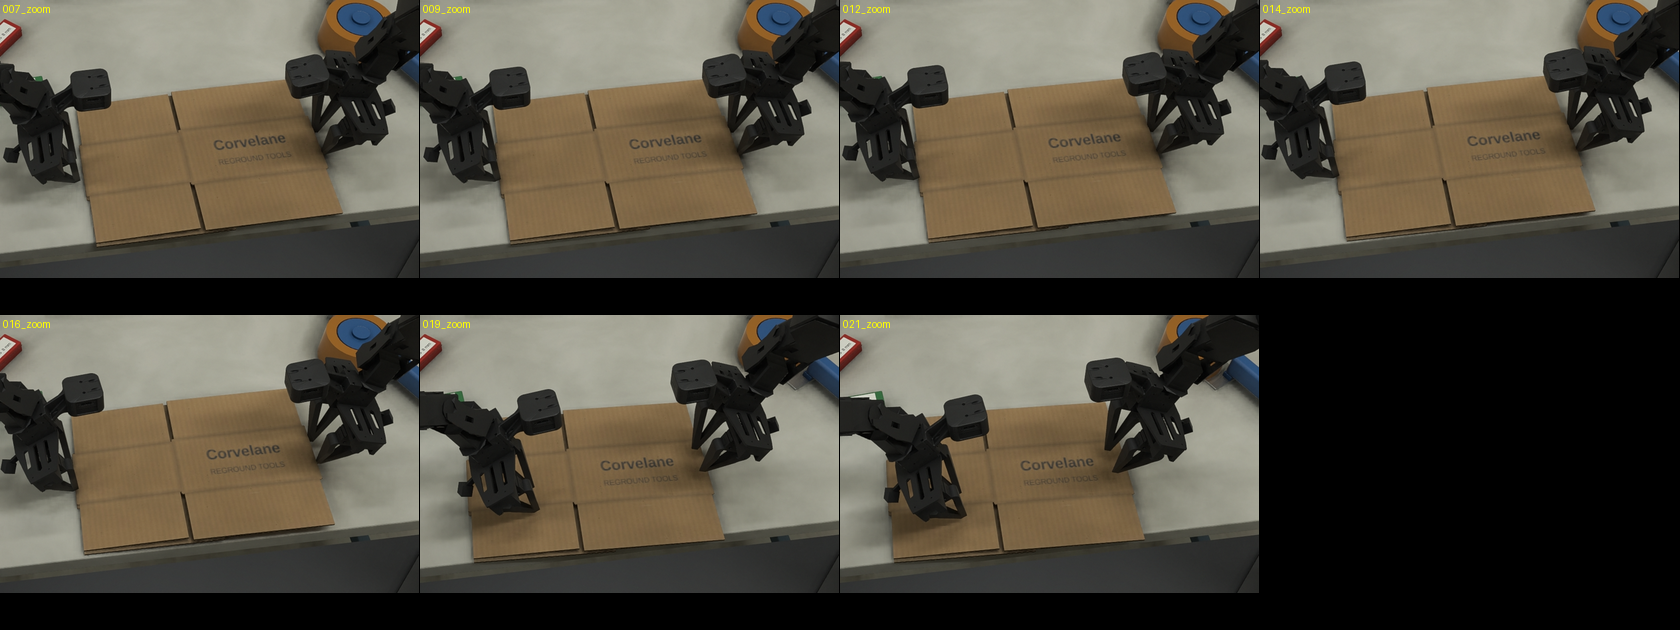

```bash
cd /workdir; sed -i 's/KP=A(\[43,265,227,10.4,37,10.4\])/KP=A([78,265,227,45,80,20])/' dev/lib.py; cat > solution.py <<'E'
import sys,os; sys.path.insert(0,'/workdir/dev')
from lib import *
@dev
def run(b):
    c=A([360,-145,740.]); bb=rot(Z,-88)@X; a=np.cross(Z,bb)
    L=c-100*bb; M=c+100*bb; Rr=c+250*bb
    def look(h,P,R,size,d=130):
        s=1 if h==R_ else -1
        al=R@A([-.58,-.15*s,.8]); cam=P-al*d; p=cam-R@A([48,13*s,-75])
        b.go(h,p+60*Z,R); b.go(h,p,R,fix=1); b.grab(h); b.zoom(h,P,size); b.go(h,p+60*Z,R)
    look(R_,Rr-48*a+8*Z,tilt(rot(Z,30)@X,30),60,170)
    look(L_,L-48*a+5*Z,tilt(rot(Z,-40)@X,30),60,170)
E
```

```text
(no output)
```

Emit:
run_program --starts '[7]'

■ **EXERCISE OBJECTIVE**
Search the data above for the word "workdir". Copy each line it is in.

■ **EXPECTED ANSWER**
cd /workdir; sed -i 's/KP=A(\[43,265,227,10.4,37,10.4\])/KP=A([78,265,227,45,80,20])/' dev/lib.py; cat > solution.py <<'E'
import sys,os; sys.path.insert(0,'/workdir/dev')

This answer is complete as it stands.